The American Revolution established universal ideas of equality and natural rights as the hallmark of American policy. This juxtaposed women's customary and now legal exclusion with the public sanctions they had been granted to act politically in the role of the Republican wife or mother and the competency displayed by female politicians. An expanding franchise for white men, moved political action indoors and women to the periphery. By expanding the franchise to include all white men, Americans "devised a social order in which supposed biological differences, as defined by gender and race, determined relative status."

While men were involved in the anti-suffrage movement in the United States, most anti-suffrage groups were led and supported by women. In fact, more women joined Anti-suffrage groups than suffrage associations, until 1916. While these groups openly stated that they wanted politics to be left to men, it was more often women addressing political bodies with anti-suffrage arguments.
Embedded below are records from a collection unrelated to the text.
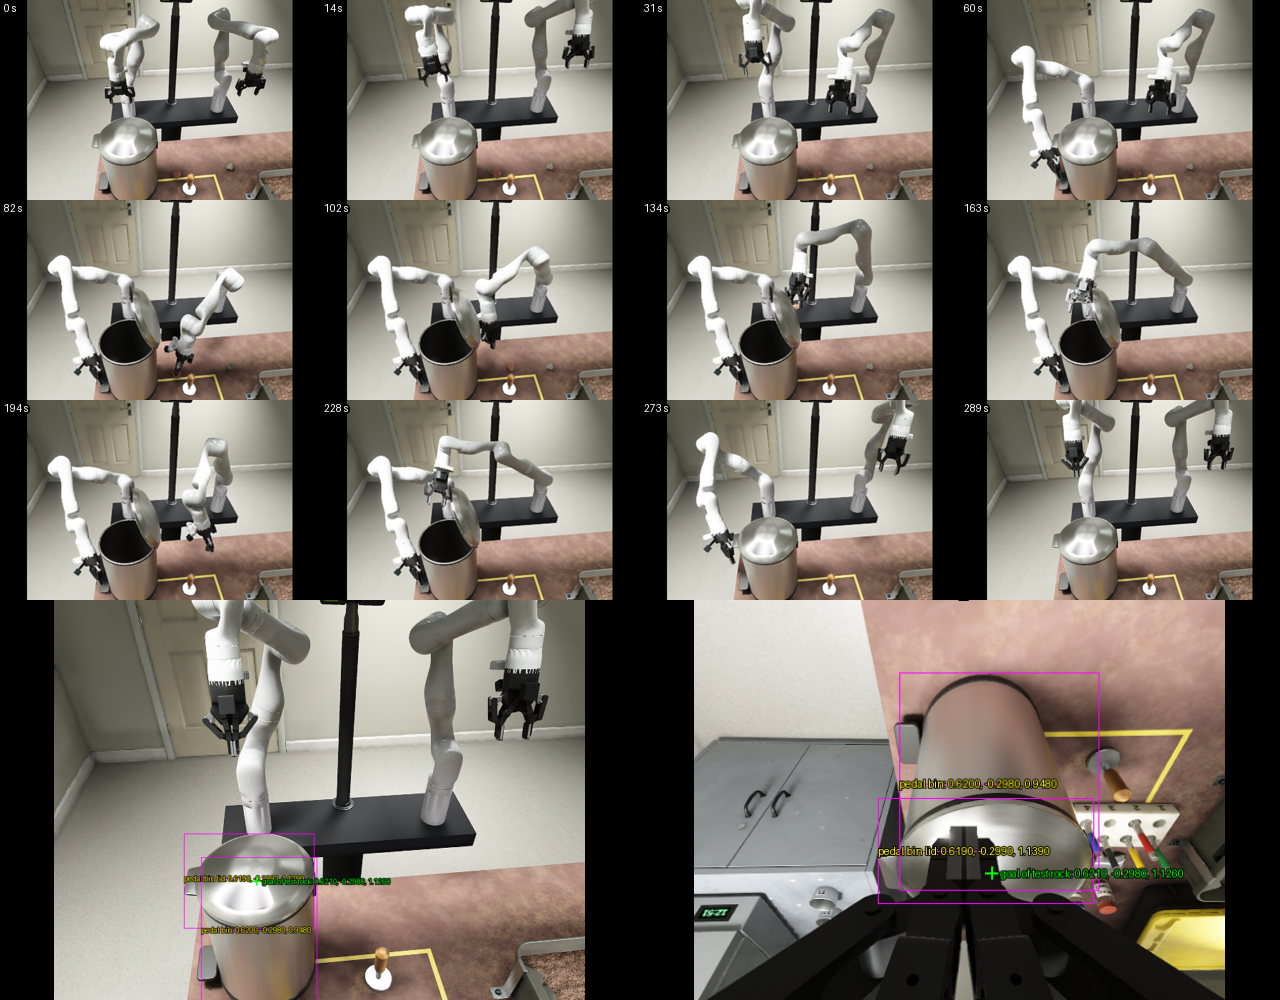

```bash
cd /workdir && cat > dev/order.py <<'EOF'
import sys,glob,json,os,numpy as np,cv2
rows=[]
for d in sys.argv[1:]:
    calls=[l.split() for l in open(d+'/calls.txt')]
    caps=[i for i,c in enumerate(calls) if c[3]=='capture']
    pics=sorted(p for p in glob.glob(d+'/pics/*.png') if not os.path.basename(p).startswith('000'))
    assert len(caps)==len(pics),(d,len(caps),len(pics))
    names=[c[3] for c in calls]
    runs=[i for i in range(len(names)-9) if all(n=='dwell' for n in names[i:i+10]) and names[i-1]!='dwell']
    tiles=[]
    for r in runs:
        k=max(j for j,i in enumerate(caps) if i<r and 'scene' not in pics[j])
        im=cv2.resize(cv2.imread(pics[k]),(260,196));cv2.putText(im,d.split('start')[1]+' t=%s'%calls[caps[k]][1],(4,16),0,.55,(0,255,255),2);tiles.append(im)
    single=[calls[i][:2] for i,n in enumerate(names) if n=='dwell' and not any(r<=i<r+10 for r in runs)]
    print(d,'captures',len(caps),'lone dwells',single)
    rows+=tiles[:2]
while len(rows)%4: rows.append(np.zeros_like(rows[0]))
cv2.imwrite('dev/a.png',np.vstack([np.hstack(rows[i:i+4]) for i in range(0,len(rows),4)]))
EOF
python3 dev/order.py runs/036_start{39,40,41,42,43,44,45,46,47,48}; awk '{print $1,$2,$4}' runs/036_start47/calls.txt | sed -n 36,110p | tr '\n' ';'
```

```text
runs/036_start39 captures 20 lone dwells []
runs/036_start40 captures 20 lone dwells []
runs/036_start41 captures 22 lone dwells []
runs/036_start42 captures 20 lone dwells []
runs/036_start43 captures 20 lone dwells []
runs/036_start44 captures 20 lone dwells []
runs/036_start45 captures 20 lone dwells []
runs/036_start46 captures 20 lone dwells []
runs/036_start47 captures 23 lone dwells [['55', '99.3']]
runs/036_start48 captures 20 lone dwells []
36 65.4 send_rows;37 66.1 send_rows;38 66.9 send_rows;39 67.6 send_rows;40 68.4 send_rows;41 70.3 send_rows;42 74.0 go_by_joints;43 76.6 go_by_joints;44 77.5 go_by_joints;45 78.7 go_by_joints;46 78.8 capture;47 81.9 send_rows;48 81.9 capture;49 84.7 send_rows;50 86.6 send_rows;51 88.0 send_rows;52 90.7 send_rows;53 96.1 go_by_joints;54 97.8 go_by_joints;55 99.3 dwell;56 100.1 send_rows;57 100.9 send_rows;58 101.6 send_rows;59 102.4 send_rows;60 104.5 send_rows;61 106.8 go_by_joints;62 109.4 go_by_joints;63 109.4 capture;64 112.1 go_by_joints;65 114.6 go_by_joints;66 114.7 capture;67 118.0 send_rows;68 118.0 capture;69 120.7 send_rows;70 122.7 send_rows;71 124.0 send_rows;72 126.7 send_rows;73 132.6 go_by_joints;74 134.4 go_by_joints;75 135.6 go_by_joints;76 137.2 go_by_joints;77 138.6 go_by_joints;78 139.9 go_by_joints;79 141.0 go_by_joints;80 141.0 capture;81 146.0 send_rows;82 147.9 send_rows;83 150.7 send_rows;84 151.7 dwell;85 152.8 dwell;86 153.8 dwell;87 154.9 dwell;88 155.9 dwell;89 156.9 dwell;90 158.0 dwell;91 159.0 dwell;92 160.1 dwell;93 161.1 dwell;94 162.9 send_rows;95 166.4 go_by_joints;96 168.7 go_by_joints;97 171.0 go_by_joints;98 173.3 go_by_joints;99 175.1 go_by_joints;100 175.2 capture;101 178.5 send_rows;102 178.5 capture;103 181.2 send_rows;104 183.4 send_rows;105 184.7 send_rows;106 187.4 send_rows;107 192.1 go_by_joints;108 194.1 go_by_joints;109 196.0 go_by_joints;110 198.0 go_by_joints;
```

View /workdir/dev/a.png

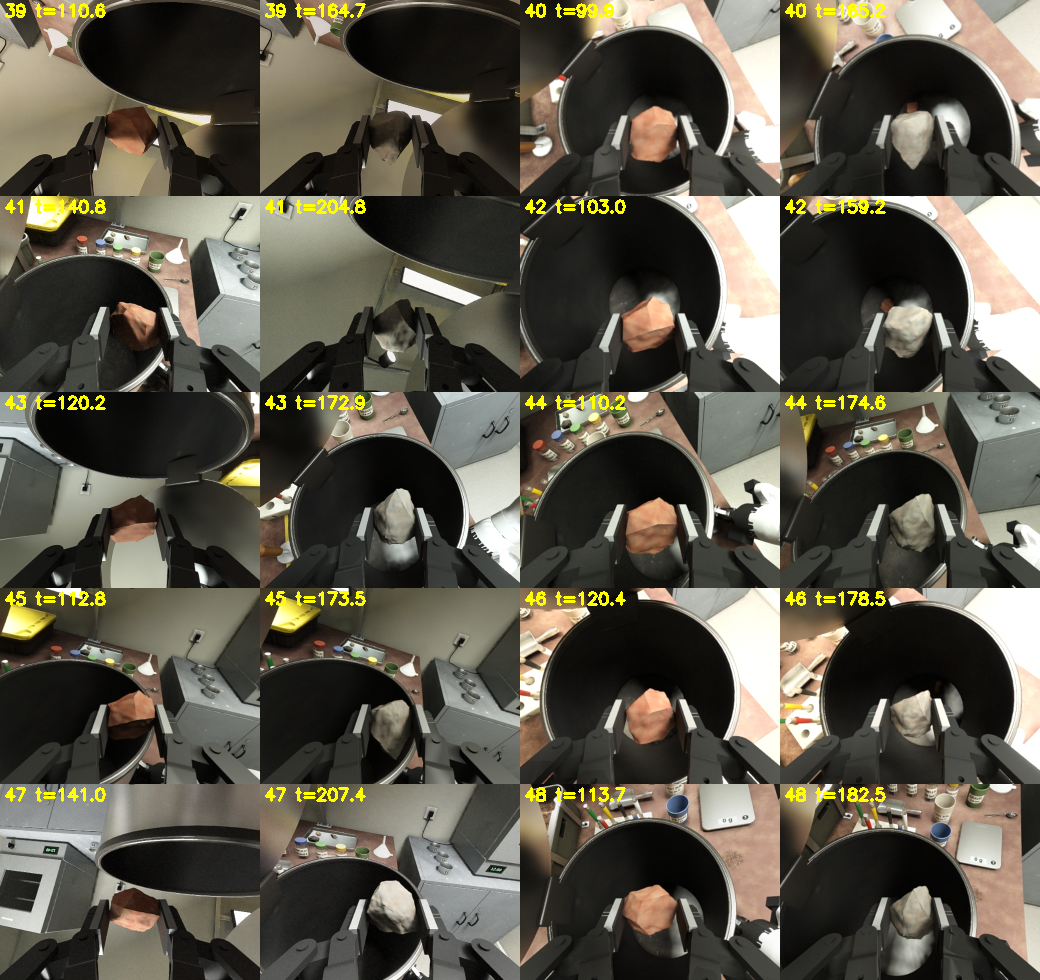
The first women-led anti-suffrage group in the United States was the Anti-Sixteenth Amendment Society. The group was started by Madeleine Vinton Dahlgren in 1869. During the fight to pass the nineteenth amendment, women increasingly took on a leading role in the anti-suffrage movement.

Helen Kendrick Johnson's Woman and the Republic (1897) was a lauded anti-suffrage book that described the reasons for opposing women's right to vote. Other books, such as Molly Elliot Seawell's The Ladies' Battle (1911), Ida Tarbell's The Business of Being a Woman (1912), Grace Duffield Goodwin's Anti-Suffrage: Ten Good Reasons (1915) and Annie Riley Hale's The Eden Sphinx (1916) were similarly well received by the media and used as a "coherent rationale for opposing women's enfranchisement."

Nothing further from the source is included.